Planks selected on the basis of the spacing criterion between rings [1] by Yutaka Iimura (2002)

Demonstrated in Fig. 11.2 is the testing consisting in the sending of acoustic waves in the upper zone of the ceiling beam. Two sensors are installed on the section of the wood being tested. With a hammer blow in one of the sensors the acoustic wave flowing to the next sensor is excited. The measurement of the wave flow resistance multiplied by the coefficient adopted in the measurement method is a conventional value of the modulus of direct elasticity of the material. It is assumed in this method that the acoustic wave flow rate also allows to make a comparative assessment of damages to the specimen being tested.

Fig. 11.2
figure 2

Testing schematic of the beam through the measurement of the acoustic wave flow rate in wood between the sensors. The wave flow path is marked with a red dotted line

Shown in Fig. 11.2 is the FAKOPP Microsecond Timer device. The formula for the coefficient ν suggested in [2]: v [m/s] = 1000 × la/FAKOPP [μs] − 4.5,

where “v”—wave flow rate [m/s], la—spacing between the measurement sensors as measured in [mm]. “ν” is the coefficient read on the device demonstrated in Fig. 11.2.

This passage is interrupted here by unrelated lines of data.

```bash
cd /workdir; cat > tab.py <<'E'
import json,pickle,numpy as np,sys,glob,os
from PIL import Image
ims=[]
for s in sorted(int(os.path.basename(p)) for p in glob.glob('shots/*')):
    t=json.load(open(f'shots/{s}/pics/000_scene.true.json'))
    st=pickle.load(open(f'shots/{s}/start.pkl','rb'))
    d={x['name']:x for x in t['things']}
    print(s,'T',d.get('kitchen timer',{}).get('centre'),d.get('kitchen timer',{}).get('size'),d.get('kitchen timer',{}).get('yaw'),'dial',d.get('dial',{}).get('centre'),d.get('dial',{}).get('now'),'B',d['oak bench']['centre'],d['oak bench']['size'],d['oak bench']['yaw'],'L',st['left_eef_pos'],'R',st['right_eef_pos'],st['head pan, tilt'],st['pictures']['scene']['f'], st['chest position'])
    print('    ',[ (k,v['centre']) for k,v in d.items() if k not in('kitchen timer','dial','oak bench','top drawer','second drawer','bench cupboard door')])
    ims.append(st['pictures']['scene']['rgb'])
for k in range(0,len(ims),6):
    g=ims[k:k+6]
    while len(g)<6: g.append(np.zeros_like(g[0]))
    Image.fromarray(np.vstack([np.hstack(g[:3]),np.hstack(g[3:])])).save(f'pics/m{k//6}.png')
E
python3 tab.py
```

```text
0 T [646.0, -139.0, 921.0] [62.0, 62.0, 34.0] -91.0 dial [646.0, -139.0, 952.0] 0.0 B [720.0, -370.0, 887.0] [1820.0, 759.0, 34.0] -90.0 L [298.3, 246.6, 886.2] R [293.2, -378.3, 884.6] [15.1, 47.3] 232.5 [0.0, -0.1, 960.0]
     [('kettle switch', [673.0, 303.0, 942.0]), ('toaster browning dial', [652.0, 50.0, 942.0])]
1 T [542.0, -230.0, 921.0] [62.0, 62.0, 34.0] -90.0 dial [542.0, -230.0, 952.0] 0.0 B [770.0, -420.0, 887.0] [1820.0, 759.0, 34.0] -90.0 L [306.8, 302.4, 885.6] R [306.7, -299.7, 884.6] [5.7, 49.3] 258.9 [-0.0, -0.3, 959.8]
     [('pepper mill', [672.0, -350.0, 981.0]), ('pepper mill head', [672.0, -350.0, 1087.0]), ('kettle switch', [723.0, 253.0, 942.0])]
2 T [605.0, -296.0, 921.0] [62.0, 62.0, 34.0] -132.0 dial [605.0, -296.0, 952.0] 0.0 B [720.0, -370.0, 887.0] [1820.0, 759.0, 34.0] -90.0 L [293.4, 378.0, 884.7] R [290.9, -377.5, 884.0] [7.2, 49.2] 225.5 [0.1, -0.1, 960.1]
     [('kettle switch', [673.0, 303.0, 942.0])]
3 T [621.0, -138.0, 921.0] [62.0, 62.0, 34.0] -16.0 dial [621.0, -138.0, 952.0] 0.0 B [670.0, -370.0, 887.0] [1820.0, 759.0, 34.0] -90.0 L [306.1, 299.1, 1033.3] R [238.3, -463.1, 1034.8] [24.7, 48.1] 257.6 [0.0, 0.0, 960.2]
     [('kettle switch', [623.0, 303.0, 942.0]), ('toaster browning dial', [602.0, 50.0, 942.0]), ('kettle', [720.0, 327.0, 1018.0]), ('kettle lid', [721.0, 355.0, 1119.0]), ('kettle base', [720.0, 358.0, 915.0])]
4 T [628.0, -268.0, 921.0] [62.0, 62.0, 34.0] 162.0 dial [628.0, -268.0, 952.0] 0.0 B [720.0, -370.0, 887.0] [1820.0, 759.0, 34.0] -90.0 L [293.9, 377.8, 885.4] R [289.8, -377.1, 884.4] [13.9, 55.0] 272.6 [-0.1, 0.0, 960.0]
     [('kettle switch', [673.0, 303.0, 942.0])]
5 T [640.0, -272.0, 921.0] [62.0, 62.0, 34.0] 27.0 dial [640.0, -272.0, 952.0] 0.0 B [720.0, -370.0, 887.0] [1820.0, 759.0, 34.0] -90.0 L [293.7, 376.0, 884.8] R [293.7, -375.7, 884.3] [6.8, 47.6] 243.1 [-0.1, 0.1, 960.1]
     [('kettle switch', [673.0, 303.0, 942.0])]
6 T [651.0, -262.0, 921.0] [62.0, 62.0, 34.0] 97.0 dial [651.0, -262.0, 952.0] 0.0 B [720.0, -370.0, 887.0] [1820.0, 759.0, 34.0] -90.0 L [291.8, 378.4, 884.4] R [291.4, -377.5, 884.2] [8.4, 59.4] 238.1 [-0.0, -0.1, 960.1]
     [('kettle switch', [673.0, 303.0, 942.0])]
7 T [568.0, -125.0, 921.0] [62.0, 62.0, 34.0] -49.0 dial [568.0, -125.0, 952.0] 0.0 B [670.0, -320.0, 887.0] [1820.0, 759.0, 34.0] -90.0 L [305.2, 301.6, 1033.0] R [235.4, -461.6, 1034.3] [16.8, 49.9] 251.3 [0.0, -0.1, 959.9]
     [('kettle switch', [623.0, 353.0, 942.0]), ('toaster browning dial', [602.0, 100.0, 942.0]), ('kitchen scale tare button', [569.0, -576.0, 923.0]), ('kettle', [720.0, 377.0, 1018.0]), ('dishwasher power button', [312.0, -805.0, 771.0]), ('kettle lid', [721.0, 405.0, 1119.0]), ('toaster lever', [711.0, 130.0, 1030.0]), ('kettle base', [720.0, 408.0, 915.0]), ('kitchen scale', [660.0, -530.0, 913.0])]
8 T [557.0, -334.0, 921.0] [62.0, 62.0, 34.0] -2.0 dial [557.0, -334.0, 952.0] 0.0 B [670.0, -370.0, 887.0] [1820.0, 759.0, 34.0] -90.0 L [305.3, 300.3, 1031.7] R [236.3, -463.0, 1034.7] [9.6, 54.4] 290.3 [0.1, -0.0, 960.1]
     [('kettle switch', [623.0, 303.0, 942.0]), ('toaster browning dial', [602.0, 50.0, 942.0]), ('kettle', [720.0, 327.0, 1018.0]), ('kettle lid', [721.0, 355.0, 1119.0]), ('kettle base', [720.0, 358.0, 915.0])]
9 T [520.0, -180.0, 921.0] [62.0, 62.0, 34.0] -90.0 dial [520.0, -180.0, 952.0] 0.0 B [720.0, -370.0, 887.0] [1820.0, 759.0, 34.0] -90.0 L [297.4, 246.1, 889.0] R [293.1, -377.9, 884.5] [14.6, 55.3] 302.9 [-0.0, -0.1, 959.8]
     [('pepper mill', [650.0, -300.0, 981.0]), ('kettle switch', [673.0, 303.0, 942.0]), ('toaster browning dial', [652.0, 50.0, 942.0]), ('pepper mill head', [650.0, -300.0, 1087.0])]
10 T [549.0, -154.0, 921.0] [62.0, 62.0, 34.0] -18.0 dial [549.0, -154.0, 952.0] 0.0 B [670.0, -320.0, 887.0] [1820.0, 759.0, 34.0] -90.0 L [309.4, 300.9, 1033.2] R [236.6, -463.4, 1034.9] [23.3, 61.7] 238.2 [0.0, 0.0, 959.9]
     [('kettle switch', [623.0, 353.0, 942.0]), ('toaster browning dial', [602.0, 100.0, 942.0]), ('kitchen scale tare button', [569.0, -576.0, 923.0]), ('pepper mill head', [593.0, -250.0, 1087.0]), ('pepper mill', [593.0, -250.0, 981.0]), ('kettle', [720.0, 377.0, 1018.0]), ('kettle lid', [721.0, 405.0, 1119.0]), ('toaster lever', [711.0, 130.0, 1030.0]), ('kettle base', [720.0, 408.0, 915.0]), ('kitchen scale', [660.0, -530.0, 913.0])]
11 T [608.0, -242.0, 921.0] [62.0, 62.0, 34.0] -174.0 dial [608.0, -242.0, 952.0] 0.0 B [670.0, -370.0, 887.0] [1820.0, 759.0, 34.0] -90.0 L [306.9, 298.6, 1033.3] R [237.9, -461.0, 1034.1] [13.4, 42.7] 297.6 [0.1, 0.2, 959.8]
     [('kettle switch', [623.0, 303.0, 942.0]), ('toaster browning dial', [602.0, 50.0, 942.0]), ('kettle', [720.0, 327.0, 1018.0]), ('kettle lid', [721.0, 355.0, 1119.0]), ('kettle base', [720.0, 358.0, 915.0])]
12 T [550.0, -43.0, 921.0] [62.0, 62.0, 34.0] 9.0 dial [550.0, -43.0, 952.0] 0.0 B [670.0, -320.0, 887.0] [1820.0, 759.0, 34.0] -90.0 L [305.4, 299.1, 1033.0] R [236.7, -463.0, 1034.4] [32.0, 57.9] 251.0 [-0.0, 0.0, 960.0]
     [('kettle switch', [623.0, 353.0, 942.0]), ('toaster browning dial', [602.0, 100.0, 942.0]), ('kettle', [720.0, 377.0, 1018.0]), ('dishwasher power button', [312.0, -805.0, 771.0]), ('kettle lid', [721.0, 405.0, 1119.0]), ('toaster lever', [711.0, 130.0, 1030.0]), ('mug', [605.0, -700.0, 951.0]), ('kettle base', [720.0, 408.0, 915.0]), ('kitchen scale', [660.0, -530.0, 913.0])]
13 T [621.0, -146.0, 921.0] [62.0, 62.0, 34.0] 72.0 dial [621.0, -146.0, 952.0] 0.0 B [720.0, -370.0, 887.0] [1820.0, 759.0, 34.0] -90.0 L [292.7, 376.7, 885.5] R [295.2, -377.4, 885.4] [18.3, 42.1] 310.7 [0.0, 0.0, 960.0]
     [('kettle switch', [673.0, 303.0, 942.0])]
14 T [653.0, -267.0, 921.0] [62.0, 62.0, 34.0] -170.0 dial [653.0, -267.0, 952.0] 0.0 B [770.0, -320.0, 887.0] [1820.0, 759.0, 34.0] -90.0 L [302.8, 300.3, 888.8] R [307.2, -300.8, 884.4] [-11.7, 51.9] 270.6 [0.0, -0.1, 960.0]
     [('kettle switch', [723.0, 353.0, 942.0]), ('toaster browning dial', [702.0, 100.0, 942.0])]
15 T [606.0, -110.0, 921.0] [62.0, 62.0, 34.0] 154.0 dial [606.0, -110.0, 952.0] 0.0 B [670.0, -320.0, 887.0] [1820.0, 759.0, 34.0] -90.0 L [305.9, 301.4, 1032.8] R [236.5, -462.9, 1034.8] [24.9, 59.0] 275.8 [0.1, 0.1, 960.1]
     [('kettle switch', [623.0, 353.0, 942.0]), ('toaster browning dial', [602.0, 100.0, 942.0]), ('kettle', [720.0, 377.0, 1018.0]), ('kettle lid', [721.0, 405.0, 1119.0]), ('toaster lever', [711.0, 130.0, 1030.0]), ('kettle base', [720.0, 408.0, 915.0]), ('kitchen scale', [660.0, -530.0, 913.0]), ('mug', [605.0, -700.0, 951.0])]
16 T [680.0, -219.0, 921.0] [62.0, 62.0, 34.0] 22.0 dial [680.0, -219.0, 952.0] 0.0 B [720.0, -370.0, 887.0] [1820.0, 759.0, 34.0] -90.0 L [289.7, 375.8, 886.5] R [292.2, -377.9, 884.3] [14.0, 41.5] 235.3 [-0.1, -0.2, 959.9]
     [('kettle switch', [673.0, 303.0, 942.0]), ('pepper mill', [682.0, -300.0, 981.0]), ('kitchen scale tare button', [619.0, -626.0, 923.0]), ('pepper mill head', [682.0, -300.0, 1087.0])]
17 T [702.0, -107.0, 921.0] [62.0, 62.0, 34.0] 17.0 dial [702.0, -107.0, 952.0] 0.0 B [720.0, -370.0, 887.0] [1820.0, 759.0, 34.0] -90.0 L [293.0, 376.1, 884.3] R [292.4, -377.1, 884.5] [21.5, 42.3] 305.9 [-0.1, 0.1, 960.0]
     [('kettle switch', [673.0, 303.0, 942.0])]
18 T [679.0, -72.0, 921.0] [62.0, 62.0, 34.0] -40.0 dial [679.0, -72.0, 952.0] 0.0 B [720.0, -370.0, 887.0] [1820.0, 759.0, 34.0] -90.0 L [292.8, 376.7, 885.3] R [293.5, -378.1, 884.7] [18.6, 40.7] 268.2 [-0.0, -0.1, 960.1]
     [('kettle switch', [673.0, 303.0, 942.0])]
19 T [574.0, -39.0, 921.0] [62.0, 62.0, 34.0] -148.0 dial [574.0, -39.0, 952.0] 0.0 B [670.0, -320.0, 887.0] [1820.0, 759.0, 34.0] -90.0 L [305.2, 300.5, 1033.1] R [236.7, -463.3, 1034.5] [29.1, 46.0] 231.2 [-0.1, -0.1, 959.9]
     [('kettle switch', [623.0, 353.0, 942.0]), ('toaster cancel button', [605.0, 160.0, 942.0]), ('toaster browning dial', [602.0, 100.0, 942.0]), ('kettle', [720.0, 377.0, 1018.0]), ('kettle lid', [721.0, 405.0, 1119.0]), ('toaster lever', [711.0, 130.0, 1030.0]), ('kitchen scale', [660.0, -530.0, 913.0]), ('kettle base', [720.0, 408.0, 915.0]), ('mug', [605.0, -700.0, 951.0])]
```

In this method it is recommended to calculate the dynamic module of direct elasticity (Ed) at the known wood density of the beam being tested “ρ” from the formula:

$$ {\text{E}}_{\text{d}} =\upnu^{2} \times\uprho. $$

where: v—coefficient read out on the device, “ρ”—density of wood being tested.

As known from the paper [ 3 ], the flow rate of the acoustic wave depends mainly on the length of the fibres of the wood being tested. It does not depend on the wood density. The properties of the structural wood depend not only on the length of its fibres, as demonstrated in Chap. 9. The properties of wood depend on many factors, among others, on the properties of the matrix in which wood fibres are inundated and the quality of their fastening in the said matrix.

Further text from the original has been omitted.